FRANCOIS BERNIER (1620 - 1688)

CONSTABLE’S ORIENTAL MISCELLANY OF ORIGINAL AND SELECTED PUBLICATIONS; VOL. I: BERNIER’S TRAVELS 1656–1668


Estimate: Rs 25,000-Rs 30,000 ( $280-$335 )


Constable’s Oriental Miscellany of Original and Selected Publications; Vol. I: Bernier’s Travels 1656–1668


François Bernier, Constable’s Oriental Miscellany of Original and Selected Publications; Vol. I: Bernier’s Travels 1656–1668, London (Westminster): Archibald Constable and Co., 1891

pp. lvi + 417 pages; contemporary publisher’s cloth, gilt-lettered to spine
9 x 5.9 in (23 x 15 cm)

PROVENANCE:
From the library of Walter Del Mar (1862–1944), the New York banker, journalist, world traveller, and author of travel books, lending the volume an added layer of bibliophilic and cosmopolitan association.

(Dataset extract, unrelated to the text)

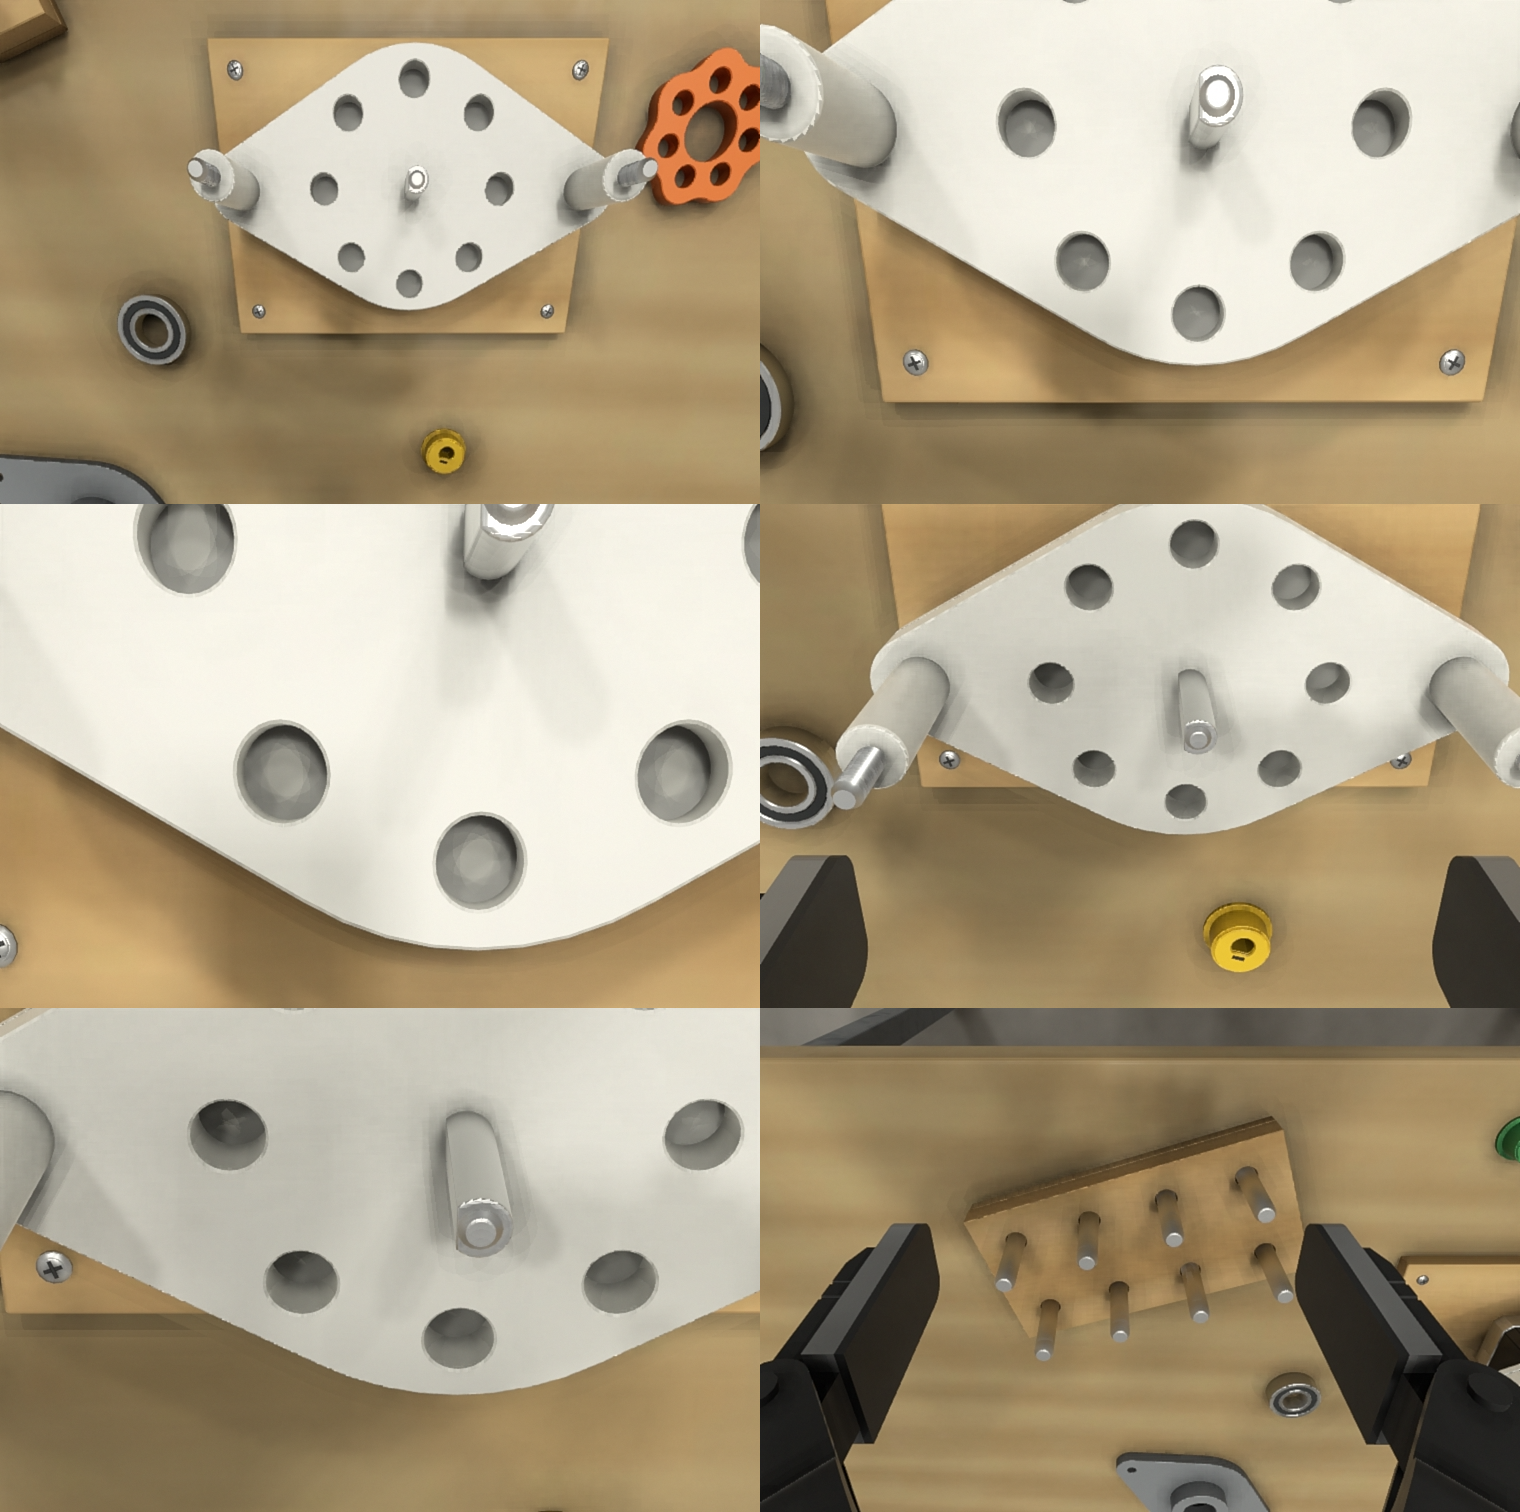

A distinguished nineteenth-century edition of François Bernier’s influential first-hand account of Mughal India, issued as Volume I of Constable’s Oriental Miscellany, presenting the most celebrated European narrative of Aurangzeb’s reign and one of the foundational texts in the historiography of seventeenth-century Hindustan

This is the complete 1891 printing of Constable’s Oriental Miscellany, Volume I, containing Bernier’s Travels 1656–1668. Its a revised and improved edition based upon Irving Brock’s translation, edited by Archibald Constable. The work is attractively printed and handsomely presented, including a striking engraved frontispiece depicting Emperor Shah Jahan, accompanied by portrait medallions or figures of his sons—most notably Aurangzeb and Dara Shikoh—visually framing the dynastic and political drama that lies at the centre of Bernier’s narrative. The volume further includes engraved plates and contextual Victorian editorial commentary, retaining the original title pages and publication material as issued in London.

François Bernier’s Travels remains one of the most influential European accounts of Mughal India. A physician and philosopher associated with the French rationalist tradition, Bernier spent twelve years in the subcontinent, much of it at the court of Aurangzeb, witnessing first-hand the dramatic political and cultural transformations that marked the early years of the emperor’s long reign. His writing displays a rare combination of empirical observation, narrative clarity, and philosophical reflection, becoming a principal source through which Europe formed its understanding of Mughal sovereignty, society, and statecraft.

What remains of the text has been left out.